Говорят, своя беда, как и свое счастье, делает человека невосприимчивым к чужим переживаниям. Неправда! После истории с Гороховым, принесшим ей столько муки, Тамара Савельевна едва ли не более остро стала ощущать чужие страдания. Наверно, это от человека зависит?..
Длинный, тощий, Тарасов, не оглядываясь, шагал уже в самом конце коридора. Она знала: с ним будет то же самое, что с другими. После операции кому-то суждено прожить год, или два, или три, кому-то немного больше, а кому-то и того меньше. Сегодня от этой болезни умирают так же, как умирали десять и пятнадцать лет назад.
Ощущение собственной беспомощности было столь чудовищно, что иногда опускались руки, не хотелось делать даже то минимальное, что делали повсюду: отсекали пораженную часть органа, безошибочно зная, что это не радикально, что никакой гарантии на дальнейшее нет. Сделают операцию, а там — что бог пошлет.

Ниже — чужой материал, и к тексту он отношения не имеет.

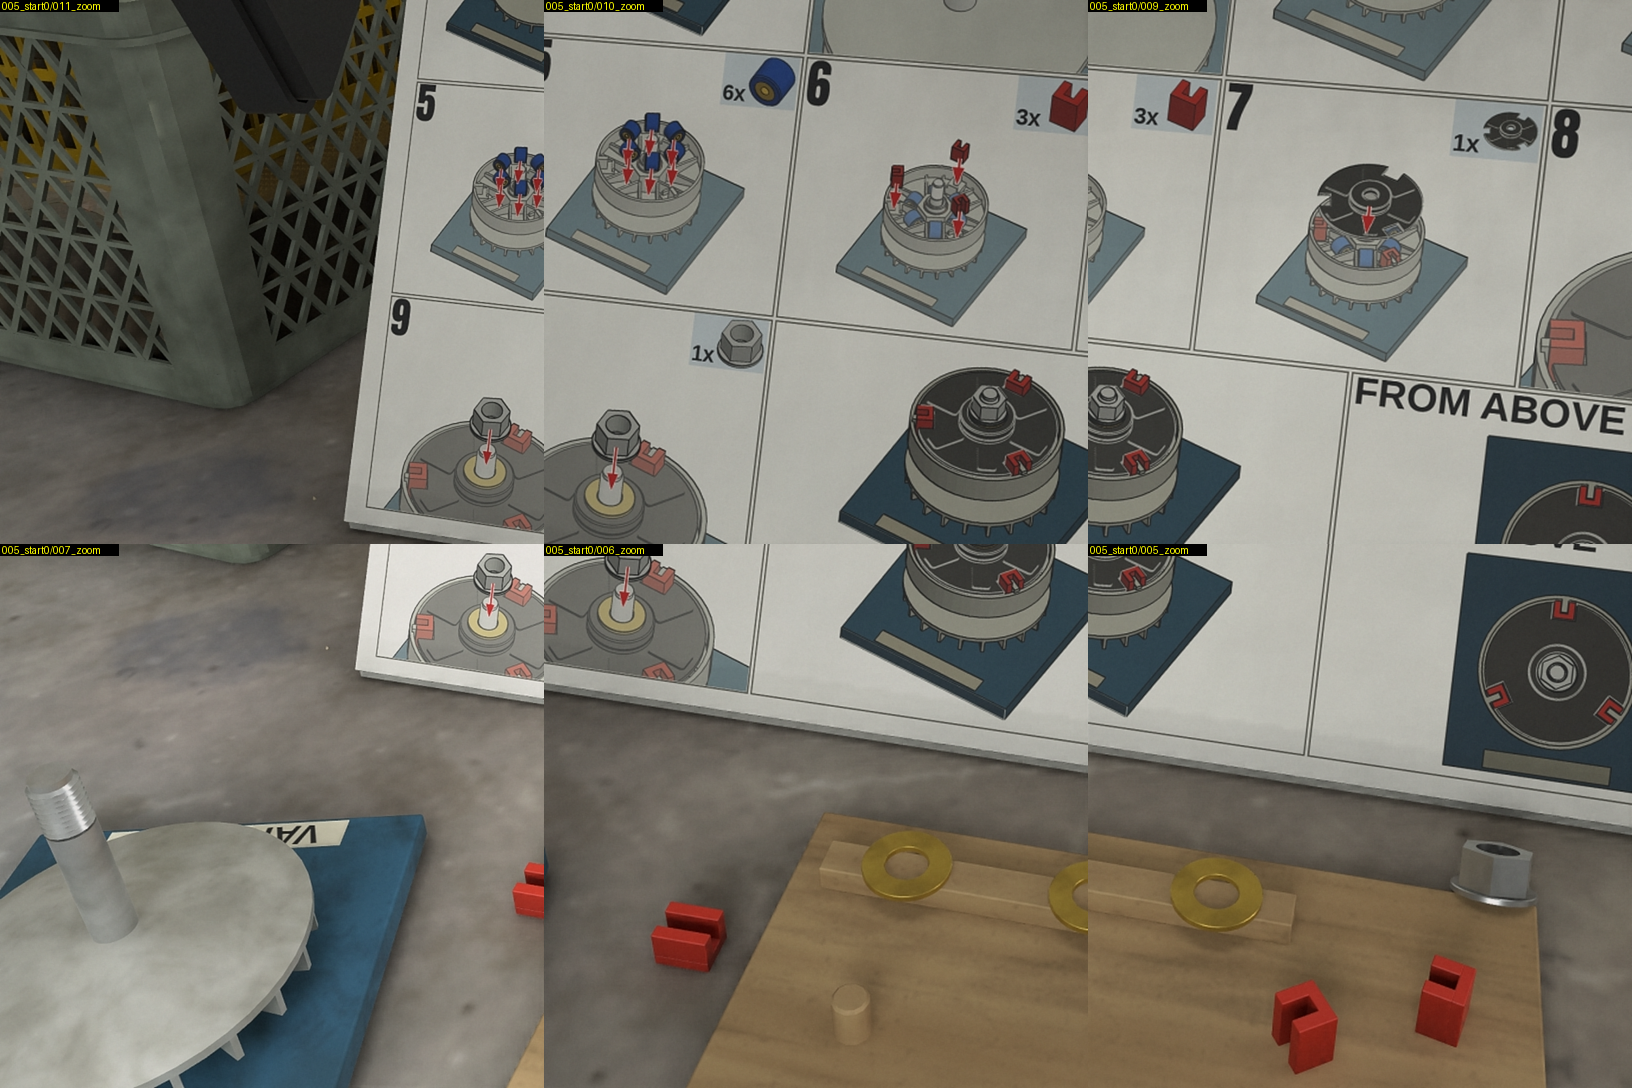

«Мне бы надо, как Сергей Сергеевич, — думала Тамара Савельевна, как всегда в трудную минуту обращаясь мыслями к профессору Кулагину. — Тот ни взглядом, ни жестом себя не выдает. Непроницаемый! Или, может быть, все оттого, что я женщина и мне особенно тяжело? М и л о с е р д и е! Сестра милосердия! Жаль, что исчезло это слово. И звучит оно куда лучше, чем медсестра. Впрочем, далеко не все сестры — сестры милосердия. Где-то я читала, что лучшие из них были из монахинь, — те полностью отреклись от мирских забот и соблазнов и посвятили себя служению чужому страданию. Возможно, это и правда…»
Вчера Тарасов подошел к столику сестры, сел, тяжело уперся локтями о стекло, опустил плечи и задумался. Слова врача, конечно, не успокоили его. Он вспоминал, как долго держали его перед экраном рентгена, слышал шепот врачей и рентгенолога. И все-таки нет-нет да и являлась ему робкая надежда: «А вдруг все это от мнительности взбрело мне в голову?» И эта спасительная мысль сразу тянула за собою уже обычные жизненные заботы: «Надо позвонить Кате, чтобы она зря не волновалась. И так умаялась за зиму с детьми…» Но потом опять и опять думалось: что будет с семьей, если с ним что-то случится? Все рухнет! «Дети, конечно, вырастут, советская власть без образования не оставит. Но каково Кате? Она привыкла за моей спиной быть, как за каменной стеной, — размышлял он. — Прошлый раз едва удержалась от слез. На войне был враг, и я знал: или он меня, или я его. А тут — как овца на бойне!.. Сиди и жди. Нет, все-таки надо окончательно выяснить — да или нет? И перестать выдумывать невесть что».